Prominent LGBTQ+ Athletes Push Back on the IOC's Ban on Trans Womenhttps://www.them.us/story/prominent-lgbtq-athletes-push-back-on-the-iocs-ban-on-trans-women 🔗Abby Monteil (27 March 2026)
Queer and trans athletes are speaking out against the International Olympic Committee's (IOC) decision to ban transgender women and some intersex athletes from female sporting events.
The updated IOC policy mandates that athletes get tested for the SRY gene — which is usually attached to Y chromosomes but may also indicate hormone variations — in order to qualify for women's competitions and Olympic qualifiers.
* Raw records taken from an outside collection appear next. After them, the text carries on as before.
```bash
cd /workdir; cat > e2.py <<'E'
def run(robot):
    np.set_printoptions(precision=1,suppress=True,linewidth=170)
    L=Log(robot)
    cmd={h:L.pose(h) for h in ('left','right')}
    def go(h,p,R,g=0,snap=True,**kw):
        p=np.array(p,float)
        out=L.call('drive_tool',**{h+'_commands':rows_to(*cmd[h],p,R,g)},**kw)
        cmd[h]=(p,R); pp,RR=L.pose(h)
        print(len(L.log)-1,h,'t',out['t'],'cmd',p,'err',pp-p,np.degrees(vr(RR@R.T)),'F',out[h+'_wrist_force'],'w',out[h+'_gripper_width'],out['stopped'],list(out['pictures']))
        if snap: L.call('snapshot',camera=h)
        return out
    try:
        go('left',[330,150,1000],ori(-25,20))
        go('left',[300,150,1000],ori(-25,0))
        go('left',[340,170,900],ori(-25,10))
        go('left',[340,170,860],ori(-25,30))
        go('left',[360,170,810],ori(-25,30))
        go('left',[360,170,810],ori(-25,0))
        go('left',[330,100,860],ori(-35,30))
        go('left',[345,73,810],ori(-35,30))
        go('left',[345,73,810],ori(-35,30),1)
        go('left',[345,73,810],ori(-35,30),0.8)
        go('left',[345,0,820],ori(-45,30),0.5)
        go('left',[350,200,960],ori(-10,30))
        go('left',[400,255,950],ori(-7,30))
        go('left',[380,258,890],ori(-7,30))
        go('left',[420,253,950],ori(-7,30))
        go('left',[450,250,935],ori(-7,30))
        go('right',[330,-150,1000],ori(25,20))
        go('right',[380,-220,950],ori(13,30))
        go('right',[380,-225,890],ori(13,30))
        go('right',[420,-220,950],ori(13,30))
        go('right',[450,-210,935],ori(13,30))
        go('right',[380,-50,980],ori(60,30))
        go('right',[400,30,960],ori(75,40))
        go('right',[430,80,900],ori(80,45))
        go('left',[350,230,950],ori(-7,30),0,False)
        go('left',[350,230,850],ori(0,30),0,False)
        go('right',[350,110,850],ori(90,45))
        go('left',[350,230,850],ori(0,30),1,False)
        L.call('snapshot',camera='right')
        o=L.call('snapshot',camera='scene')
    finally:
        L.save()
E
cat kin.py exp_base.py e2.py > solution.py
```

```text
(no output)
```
Last month, a coalition of 90 human rights and sports organizations urged the IOC to not use SRY "sex testing," which they said would "set women's sports back 30 years."
Despite evidence suggesting that trans women's athletic performance tends to match or be at a disadvantage to that of cis women, the new policy aligns with Donald Trump's targeting of trans athletes ahead of the 2028 Los Angeles Olympics.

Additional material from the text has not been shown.